Bryant Mitchell

No. 16, 80, 81
- Position: Wide receiver

Personal information
- Born: August 16, 1992 (age 33) San Diego, California, U.S.
- Listed height: 6 ft 2 in (1.88 m)
- Listed weight: 198 lb (90 kg)

Career information
- High school: Mount Miguel (Spring Valley, California)
- College: Northwestern State
- NFL draft: 2015: undrafted

Career history
- Edmonton Eskimos (2015–2018); Arizona Cardinals (2019)*; Tampa Bay Buccaneers (2019); Winnipeg Blue Bombers (2021)*;
- * Offseason and/or practice squad member only

Career CFL statistics
- Receptions: 97
- Receiving yards: 1,418
- Receiving touchdowns: 6
- Stats at CFL.ca
- Stats at Pro Football Reference

= Bryant Mitchell =

American gridiron football player (born 1992)

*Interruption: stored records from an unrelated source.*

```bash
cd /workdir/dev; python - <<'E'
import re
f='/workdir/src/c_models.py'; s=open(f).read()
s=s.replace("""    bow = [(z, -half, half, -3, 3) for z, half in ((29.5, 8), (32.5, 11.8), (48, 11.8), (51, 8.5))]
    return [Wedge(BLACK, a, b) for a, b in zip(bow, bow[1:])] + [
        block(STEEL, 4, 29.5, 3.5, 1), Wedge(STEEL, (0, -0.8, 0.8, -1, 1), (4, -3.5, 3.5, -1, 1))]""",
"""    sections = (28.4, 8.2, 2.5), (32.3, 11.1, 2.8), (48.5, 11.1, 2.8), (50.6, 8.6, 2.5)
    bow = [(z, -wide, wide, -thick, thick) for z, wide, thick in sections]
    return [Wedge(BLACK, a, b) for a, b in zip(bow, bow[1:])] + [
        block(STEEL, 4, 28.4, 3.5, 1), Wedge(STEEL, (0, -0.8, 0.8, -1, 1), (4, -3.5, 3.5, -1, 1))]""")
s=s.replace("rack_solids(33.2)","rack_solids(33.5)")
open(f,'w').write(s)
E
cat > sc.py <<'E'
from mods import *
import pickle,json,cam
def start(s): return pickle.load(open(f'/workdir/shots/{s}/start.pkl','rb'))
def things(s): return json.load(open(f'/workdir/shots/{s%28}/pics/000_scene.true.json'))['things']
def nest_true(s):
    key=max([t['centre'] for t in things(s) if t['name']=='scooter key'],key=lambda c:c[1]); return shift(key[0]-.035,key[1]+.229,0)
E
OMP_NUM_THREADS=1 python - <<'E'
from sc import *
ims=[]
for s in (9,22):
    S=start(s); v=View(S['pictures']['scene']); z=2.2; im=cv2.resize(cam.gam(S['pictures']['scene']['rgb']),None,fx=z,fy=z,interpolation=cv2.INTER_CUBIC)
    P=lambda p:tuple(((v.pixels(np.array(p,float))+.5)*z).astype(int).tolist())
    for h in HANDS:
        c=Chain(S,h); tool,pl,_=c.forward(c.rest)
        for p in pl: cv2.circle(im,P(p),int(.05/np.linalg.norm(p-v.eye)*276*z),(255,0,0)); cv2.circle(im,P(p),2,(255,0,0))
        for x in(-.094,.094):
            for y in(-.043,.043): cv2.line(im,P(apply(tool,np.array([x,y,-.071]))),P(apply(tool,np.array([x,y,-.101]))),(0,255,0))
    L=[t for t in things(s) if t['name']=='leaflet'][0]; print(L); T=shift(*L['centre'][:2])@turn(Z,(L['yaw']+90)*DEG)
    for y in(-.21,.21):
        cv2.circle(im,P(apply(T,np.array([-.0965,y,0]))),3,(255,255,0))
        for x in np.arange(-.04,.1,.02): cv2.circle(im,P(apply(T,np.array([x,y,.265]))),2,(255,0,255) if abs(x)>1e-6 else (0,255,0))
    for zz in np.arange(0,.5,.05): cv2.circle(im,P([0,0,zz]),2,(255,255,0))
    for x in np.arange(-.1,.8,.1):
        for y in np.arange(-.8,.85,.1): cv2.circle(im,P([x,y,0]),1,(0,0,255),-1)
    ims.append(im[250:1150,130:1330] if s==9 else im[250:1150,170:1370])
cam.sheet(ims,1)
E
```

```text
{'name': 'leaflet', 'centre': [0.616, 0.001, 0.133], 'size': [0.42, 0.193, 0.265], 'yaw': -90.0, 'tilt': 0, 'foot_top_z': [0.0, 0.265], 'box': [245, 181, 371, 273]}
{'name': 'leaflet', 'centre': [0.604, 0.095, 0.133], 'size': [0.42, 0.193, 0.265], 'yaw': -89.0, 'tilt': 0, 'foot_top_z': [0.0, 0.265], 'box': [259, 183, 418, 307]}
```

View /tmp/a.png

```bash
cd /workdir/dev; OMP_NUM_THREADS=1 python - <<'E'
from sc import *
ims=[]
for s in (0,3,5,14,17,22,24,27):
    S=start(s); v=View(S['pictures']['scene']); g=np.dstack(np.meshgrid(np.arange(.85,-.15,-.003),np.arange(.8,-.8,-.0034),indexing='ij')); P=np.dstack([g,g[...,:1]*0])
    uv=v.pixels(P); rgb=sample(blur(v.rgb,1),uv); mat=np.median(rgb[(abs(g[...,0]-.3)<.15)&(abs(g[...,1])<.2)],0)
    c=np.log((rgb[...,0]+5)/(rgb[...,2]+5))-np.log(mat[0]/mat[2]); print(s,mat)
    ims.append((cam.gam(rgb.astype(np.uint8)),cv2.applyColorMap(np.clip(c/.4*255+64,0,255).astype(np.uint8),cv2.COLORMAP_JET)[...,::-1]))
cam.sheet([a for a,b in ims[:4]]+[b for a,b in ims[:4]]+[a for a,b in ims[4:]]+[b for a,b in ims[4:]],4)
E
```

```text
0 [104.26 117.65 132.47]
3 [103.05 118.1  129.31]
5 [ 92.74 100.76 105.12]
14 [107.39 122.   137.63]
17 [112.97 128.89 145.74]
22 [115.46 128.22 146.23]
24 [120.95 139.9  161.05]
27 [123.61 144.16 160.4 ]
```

Bryant Mitchell (born August 16, 1992) is a former professional gridiron football wide receiver. He played four years in the Canadian Football League (CFL), and two years in the National Football League (NFL). He played college football at Northwestern State.

==Professional career==

Pre-draft measurables
| Height | Weight | Arm length | Hand span | 10-yard split | 20-yard split | 20-yard shuttle | Three-cone drill | Vertical jump | Broad jump | Bench press |
| 6 ft 1+3⁄8 in (1.86 m) | 185 lb (84 kg) | 32+3⁄8 in (0.82 m) | 9+1⁄2 in (0.24 m) | 1.67 s | 2.71 s | 4.19 s | 7.08 s | 39.0 in (0.99 m) | 10 ft 9 in (3.28 m) | 4 reps |
All values from Pro Day

=== Edmonton Eskimos ===
Mitchell played three seasons with the Edmonton Eskimos, taking on a more involved role in the offense each season. In total, he played 19 games for the Eskimos catching 97 passes for 1,418 yards with six touchdowns.

===Arizona Cardinals===
On January 10, 2019, Mitchell signed a reserve/future contract with the Arizona Cardinals. He was waived on May 10, 2019.

===Tampa Bay Buccaneers===
On May 16, 2019, Mitchell was signed by the Tampa Bay Buccaneers. He was placed on injured reserve on August 11, 2019, with a torn Achilles.

On March 19, 2020, Mitchell and the Buccaneers agreed to a new one-year contract. He was waived on September 5, 2020.

===Winnipeg Blue Bombers===
On February 10, 2021, it was announced that Mitchell had signed with the Winnipeg Blue Bombers. However, he announced his retirement in the following month on March 25, 2021.